Le fonds souverain norvégien a exclu Bolloré de ses investissements
Il ne fermera pas les yeux. Le fonds souverain de la Norvège, le plus important au monde avec 2.200 milliards d’euros, a exclu de son portefeuille d’investissement les entreprises liées au milliardaire Vincent Bolloré, invoquant des « violations des droits de l’homme ». Cette décision est lourde de conséquences. Le total des participations du fonds souverain dans le Groupe Bolloré représentait 90 millions de dollars en 2024, qui sont désormais réduites à néant.
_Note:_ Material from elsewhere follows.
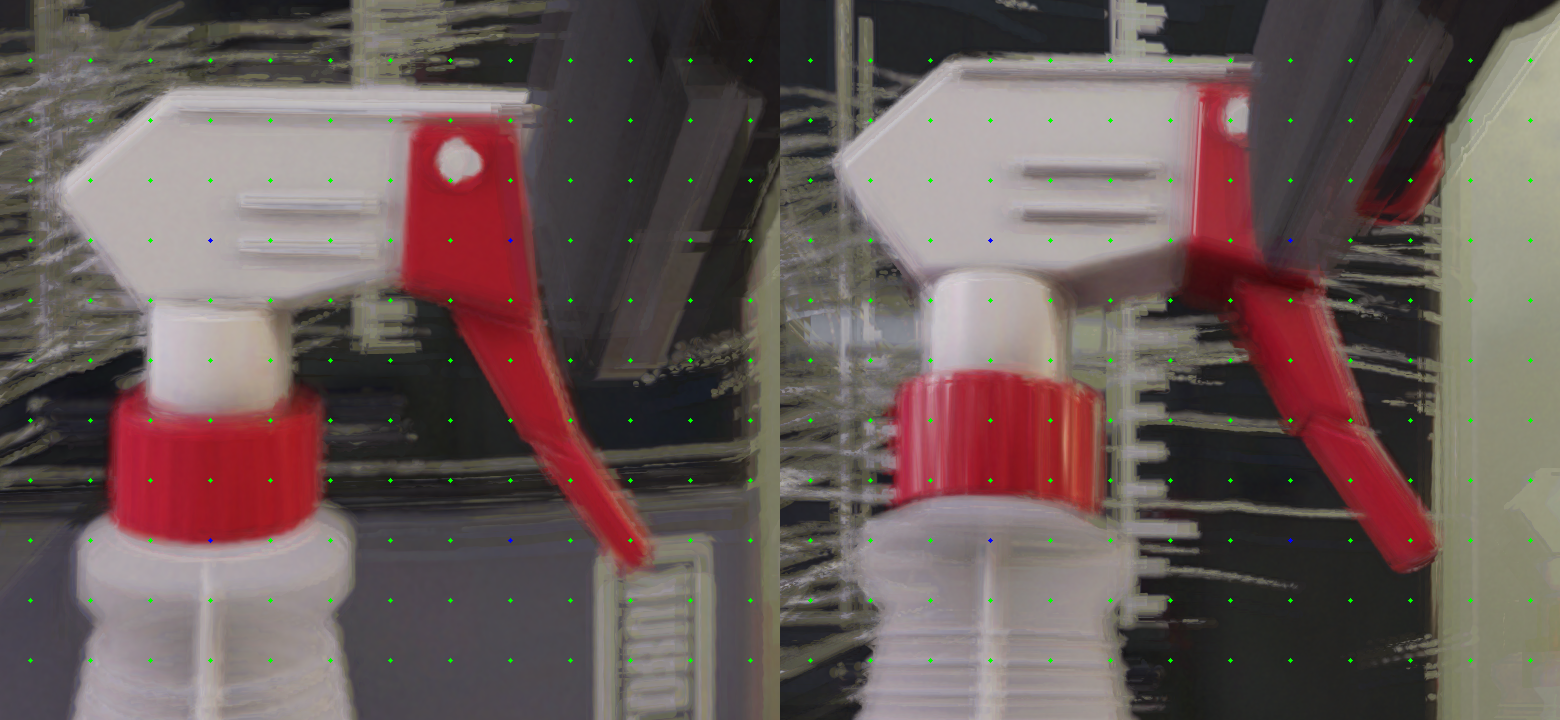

Ce désengagement massif fait suite à de multiples rapports d’abus sexuels commis dans des plantations de caoutchouc de la société Socfin, codétenues par le Groupe Bolloré en Afrique.
Le fonds souverain norvégien a indiqué dans son rapport publié le 26 février dernier, que son conseil avait entamé en 2024 un dialogue actionnarial avec le groupe Bolloré sur la « gestion des risques liés aux droits humains, à la violence sexuelle, au harcèlement et aux violations des droits du travail » chez Socfin. Après examen de la situation et sur la base de la recommandation de son conseil d’éthique, le conseil du fonds souverain norvégien a décidé d’exclure les sociétés détenues par Bolloré l’an passé, indique son rapport.
La rançon de l’inaction
En avril dernier, Bloomberg News avait publié une enquête basée sur des témoignages directs de harcèlement sexuel et de violence à l’encontre de plusieurs femmes travaillant dans les plantations de Socfin au Libéria et au Ghana. Des audits ont documenté des allégations similaires, y compris des cas de viol, sur les propriétés de l’entreprise en Sierra Leone et au Cameroun. Les récits des femmes victimes de ces exactions sont rapportés sur le site web de plusieurs organisations non gouvernementales, qui ont dénoncé les faits.
Selon Bloomberg, plus de 30 organisations à but non lucratif et groupes communautaires défendant les intérêts des personnes vivant à proximité des plantations de Socfin ont salué la décision du fonds souverain norvégien d’exclure le groupe Bolloré de ses investissements. Pour ces ONG, l’incapacité des dirigeants à protéger les femmes employées sur leurs plantations est intolérable. « Depuis trop longtemps, le groupe Bolloré affirme qu’il n’est pas responsable des abus auxquels nous faisons face autour des plantations de Socfin, et en conséquence, les abus ont continué. Il est grand temps que les investisseurs prennent des mesures contre Socfin et Bolloré. », a déclaré Félicité Ngo Bissou de l’Association des Femmes Riveraines de Socapalm Edéa au Cameroun.
Héritage colonial
Vincent Bolloré et sa famille sont les actionnaires majoritaires de Bolloré SE et de sa principale filiale, Compagnie de l’Odet SE, toutes deux ajoutées à la liste d’exclusion du fonds souverain norvégien le 26 février. Ils codétiennent Socfin Group, un archipel de plantations de caoutchouc et d’huile de palme réparties dans 10 pays d’Afrique et d’Asie du Sud-Est. L’autre actionnaire de Socfin est l’homme d’affaires belge Hubert Fabri. Cité dans plusieurs affaires judiciaires, il est surnommé « le roi du caoutchouc ».
En réponse à Bloomberg, le porte-parole de Socfin, a déclaré que la société « prend très au sérieux les allégations relatives aux droits humains et a renforcé ces dernières années son cadre de gestion responsable et de droits humains, y compris les mécanismes de recours et les mesures relatives à la politique ou à la prévention de la violence et du harcèlement fondés sur le genre ». Des déclarations qui n’ont pas convaincu le fonds souverain norvégien, connu pour son intransigeance sur ces questions d'éthique.